The first is “Degree supervaluational logic“. This is the kind of treatment of indeterminacy that Edgington has long argued for, and it also features in work from the 70’s by Lewis and Kamp. Weirdly, it isn’t that common, though I think there’s a lot going for it. But it’s arguably implicit in a lot of people’s thinking about supervaluationism. Plenty of people like the idea that the “proportion of sharpenings on which a sentence is true” tells us something pretty important about that sentence—maybe even serving to fix what degree of belief we should have in it. If proportions of sharpenings play this kind of “expert function” role for you, then you’re already a degree-supervaluationist in the sense I’m concerned with, whether or not you want to talk explicitly about “degrees of truth”.

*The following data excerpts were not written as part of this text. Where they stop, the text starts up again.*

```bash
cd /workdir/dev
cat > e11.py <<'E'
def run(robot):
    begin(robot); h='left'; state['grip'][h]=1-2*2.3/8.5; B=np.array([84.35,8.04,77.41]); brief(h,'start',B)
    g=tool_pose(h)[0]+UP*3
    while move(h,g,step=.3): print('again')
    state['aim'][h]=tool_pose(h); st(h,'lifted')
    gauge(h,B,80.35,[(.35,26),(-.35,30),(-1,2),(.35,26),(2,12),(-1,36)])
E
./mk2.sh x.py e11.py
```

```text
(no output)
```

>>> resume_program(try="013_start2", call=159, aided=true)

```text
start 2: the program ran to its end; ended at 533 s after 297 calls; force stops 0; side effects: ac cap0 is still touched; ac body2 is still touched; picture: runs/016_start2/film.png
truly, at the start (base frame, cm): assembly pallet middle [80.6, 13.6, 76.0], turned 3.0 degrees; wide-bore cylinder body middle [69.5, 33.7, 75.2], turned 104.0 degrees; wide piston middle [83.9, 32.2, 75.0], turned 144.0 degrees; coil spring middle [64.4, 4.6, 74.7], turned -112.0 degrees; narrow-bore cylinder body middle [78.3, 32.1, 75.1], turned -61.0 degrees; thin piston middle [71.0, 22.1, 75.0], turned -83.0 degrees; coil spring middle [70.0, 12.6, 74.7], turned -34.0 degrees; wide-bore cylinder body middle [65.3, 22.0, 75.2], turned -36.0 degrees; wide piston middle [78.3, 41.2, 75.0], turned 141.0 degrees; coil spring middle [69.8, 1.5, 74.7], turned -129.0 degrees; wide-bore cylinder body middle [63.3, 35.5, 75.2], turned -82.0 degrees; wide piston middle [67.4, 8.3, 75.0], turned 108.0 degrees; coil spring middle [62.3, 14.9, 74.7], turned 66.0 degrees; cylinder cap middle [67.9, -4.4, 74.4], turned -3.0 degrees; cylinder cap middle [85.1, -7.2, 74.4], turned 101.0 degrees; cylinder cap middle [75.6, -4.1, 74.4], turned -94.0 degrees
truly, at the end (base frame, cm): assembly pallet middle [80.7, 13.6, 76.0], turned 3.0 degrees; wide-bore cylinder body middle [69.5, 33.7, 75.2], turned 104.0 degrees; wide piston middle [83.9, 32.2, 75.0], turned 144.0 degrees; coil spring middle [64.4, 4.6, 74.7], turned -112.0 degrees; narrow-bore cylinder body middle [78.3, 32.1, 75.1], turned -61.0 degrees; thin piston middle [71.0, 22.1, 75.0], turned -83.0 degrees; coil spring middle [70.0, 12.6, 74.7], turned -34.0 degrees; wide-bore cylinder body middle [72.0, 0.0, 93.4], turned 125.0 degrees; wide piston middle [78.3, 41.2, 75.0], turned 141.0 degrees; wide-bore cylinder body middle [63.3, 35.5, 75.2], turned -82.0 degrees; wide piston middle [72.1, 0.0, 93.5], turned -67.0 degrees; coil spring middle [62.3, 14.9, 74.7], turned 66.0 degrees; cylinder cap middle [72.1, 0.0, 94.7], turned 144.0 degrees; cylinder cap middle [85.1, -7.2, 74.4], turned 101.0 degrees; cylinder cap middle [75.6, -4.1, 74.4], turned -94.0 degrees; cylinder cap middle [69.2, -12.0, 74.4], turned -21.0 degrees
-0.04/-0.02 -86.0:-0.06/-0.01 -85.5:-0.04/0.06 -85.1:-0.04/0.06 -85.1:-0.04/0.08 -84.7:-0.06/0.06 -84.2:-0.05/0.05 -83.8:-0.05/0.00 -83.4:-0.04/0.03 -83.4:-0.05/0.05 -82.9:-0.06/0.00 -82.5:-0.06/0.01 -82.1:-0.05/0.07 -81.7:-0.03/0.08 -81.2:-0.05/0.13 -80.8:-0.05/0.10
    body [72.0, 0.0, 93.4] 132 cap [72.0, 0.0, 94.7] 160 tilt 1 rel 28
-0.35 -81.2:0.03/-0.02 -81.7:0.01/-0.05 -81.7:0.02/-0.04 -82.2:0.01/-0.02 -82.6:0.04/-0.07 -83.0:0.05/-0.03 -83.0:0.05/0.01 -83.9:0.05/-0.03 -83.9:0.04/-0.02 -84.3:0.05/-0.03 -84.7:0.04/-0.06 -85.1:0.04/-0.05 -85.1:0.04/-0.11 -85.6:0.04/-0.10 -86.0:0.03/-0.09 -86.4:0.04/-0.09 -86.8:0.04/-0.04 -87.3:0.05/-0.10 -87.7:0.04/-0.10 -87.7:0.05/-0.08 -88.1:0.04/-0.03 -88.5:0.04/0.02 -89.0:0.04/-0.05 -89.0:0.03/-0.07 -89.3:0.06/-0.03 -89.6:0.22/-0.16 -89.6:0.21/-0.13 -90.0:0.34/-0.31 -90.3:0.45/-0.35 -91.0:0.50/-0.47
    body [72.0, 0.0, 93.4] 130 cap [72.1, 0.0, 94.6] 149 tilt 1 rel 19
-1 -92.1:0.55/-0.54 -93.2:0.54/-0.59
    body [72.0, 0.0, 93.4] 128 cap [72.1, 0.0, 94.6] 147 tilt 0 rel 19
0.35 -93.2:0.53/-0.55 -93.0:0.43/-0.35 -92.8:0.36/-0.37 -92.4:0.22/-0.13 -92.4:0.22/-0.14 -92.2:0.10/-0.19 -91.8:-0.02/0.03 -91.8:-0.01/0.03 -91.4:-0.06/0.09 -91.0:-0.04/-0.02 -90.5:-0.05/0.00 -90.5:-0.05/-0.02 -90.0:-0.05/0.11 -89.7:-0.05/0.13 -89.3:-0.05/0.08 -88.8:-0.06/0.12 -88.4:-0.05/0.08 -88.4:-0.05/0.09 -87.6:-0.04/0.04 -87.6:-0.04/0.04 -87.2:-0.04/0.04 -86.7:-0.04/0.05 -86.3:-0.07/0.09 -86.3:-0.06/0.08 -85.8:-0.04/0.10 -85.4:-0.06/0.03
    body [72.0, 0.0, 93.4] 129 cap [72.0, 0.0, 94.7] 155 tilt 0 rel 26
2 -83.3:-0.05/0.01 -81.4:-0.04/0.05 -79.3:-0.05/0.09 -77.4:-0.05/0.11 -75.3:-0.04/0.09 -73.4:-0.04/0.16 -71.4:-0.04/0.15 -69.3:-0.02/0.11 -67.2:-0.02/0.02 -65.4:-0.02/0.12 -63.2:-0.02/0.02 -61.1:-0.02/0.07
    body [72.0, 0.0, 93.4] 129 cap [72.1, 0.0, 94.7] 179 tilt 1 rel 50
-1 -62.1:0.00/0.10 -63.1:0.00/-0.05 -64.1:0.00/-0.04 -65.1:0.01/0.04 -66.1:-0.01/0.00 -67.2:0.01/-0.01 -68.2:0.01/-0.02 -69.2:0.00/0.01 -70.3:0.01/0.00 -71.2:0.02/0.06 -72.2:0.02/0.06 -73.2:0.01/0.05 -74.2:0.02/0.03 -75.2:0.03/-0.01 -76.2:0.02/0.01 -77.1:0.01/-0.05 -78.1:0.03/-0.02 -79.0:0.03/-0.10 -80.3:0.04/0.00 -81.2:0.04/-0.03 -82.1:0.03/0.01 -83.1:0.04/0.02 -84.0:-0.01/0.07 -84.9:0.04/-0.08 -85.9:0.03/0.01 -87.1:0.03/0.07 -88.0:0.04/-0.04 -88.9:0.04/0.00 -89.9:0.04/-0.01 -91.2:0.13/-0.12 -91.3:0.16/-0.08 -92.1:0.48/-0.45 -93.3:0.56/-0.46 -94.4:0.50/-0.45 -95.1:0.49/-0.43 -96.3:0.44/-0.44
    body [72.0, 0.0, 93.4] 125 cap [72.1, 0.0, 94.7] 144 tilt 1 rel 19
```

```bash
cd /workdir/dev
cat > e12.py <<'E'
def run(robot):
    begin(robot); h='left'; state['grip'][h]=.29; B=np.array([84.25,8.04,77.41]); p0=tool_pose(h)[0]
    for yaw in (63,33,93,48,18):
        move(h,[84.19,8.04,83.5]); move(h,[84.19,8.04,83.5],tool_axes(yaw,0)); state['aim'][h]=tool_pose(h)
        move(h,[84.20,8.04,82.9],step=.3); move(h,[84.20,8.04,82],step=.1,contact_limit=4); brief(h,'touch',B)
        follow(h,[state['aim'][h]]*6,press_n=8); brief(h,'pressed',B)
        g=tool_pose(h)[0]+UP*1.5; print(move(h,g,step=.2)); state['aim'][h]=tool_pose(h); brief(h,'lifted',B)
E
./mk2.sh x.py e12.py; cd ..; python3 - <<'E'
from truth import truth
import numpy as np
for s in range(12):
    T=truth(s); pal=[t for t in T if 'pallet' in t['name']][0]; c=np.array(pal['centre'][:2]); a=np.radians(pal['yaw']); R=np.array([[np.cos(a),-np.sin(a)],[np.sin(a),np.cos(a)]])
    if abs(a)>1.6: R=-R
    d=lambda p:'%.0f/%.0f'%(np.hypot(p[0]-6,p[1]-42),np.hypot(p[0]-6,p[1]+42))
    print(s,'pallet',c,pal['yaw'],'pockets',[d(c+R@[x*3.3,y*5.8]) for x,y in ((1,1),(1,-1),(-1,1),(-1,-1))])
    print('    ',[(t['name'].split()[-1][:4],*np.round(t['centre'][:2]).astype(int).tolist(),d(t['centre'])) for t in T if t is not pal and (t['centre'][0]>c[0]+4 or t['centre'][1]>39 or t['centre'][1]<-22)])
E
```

One thing I haven’t seen done is to look systematically at its logic. Now, if we look at a determinacy-operator free object language, the headline news is that everything is classical—and that’s pretty robust under a number of ways of defining “validity”. But it’s familiar from standard supervaluationism that things can become tricky when we throw in determinacy operators. So I look at what happens when we add in things like “it is determinate to degree 0.5 that…” into our object-language. What happens now depends *very much* on how validity is defined. I think there’s a lot to be said for “degree of truth preservation” validity—i.e. the conclusion has to be at least as true as the premises. This is classical in the determinacy-free language. And its “supraclassical” even when those operators are present—every classically valid argument is still valid. But in terms of metarules, all hell breaks loose. We get failures of conjunction introduction, for example; and of structural rules such as Cut. Despite this, I think there’s a good deal to be said for the package.

The second paper “Gradational accuracy and non-classical semantics”  is on Joyce’s work on scoring functions. I look at what happens to his 1998 argument for probabilism, when we’ve got non-classical truth-value assignments in play. From what I can see, his argument generalizes very nicely. For each kind of truth-value assignment, we can characterize a set of “coherent” credences, and show that for any incoherent credence there is a single coherent credence which is more accurate than it, no matter what the truth-values turn out to be.

In certain cases, we can relate this to kinds of “belief functions” that are familiar. For example, the class of supervaluationally coherent credences I think can be shown to be Dempster-Shafer belief functions—at least if you define supervaluational “truth values” as I do in the paper.

As I mentioned, there are certainly some loose ends in this work—be really grateful for any thoughts! I’m going to be presenting something from the degree supervaluational paper at the AAP in July, and also on the agenda is to write up some ideas about the metaphysics of radical interpretation (as a kind of fictionalism about semantics) for the Fictionalism conference in Manchester this September.

[Update: I’ve added an extra section to the gradational accuracy paper, just showing that “coherent credences” for the various kinds of truth-value assignments I discuss satisfy the generalizations of classical probability theory suggested in Brian Weatherson’s 2003 NDJFL paper. The one exception is supervaluationism, where only a weakened version of the final axiom is satisfied—but in that case, we can show that the coherent credences must be Dempster-Shafer functions. So I think that gives us a pretty good handle on the behaviour of non-accuracy-dominated credences for the non-classical case.]

[Update 2: I’ve tightened up some of the initial material on non-classical semantics, and added something on intuitionism, which the generalization seems to cover quite nicely. I’m still thinking that kicking off the whole thing with lists of non-classical semantics ain’t the most digestable/helpful way of presenting the material, but at the moment I just want to make sure that the formal material works.]